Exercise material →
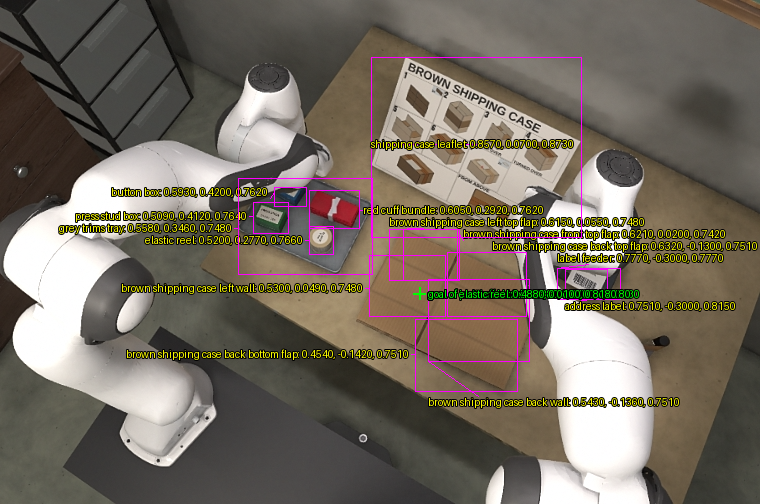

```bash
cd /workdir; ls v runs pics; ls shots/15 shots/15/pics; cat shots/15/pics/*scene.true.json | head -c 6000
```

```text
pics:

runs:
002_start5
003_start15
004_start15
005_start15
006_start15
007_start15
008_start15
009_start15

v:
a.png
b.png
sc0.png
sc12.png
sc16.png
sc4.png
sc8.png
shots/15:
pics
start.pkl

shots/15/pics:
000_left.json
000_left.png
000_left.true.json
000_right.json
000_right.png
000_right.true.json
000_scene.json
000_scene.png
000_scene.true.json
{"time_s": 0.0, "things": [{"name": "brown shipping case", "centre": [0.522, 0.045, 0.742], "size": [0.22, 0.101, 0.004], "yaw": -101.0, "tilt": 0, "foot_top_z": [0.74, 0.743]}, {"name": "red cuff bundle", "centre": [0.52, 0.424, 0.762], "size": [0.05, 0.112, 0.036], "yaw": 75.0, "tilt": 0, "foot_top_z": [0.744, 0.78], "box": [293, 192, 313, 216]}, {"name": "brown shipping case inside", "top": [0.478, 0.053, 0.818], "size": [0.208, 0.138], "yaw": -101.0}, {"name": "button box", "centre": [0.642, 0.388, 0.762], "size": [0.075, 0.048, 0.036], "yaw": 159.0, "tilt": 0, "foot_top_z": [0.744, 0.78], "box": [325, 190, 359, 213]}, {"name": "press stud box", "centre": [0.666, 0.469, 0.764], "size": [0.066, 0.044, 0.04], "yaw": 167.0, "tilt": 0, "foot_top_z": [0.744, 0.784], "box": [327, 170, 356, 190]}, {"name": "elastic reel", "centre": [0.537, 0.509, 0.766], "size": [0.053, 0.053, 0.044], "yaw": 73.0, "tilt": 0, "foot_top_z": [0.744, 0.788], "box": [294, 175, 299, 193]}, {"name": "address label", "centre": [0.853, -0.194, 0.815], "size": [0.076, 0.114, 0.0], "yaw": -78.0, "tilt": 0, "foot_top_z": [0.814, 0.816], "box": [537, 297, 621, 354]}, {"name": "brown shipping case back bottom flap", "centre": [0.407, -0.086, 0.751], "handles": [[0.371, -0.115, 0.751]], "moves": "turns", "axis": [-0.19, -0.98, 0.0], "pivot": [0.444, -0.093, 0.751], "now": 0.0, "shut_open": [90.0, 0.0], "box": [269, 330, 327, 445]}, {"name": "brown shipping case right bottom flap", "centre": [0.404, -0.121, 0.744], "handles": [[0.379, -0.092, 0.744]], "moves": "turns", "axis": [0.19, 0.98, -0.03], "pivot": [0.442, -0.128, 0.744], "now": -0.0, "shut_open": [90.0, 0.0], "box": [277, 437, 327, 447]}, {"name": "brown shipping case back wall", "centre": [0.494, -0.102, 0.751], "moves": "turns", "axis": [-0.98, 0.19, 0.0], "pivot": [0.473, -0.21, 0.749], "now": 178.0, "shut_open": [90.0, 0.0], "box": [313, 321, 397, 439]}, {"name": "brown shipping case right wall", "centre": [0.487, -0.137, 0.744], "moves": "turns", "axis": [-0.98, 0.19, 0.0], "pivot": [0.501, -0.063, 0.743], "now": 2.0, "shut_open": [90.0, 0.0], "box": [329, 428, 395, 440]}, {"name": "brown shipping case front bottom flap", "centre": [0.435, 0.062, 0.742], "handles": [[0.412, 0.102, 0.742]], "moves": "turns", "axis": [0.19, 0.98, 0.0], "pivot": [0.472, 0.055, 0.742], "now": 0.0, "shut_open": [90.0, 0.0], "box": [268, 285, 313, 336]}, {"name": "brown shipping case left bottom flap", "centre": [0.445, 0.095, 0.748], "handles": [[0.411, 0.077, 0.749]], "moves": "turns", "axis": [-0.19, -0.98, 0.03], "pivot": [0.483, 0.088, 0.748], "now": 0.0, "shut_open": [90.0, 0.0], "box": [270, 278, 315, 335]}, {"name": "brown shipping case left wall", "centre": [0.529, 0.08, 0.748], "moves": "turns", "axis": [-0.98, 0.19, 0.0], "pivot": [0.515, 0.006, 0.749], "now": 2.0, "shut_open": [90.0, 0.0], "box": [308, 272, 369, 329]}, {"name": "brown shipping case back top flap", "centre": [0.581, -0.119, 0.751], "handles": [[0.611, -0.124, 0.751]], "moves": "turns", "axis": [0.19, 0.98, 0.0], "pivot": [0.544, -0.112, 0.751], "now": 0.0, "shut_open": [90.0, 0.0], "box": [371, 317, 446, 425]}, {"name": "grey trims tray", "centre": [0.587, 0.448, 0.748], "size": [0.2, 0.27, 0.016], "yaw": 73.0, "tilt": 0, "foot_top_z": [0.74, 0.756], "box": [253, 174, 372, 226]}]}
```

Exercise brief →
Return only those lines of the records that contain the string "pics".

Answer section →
cd /workdir; ls v runs pics; ls shots/15 shots/15/pics; cat shots/15/pics/*scene.true.json | head -c 6000
pics:
pics
shots/15/pics:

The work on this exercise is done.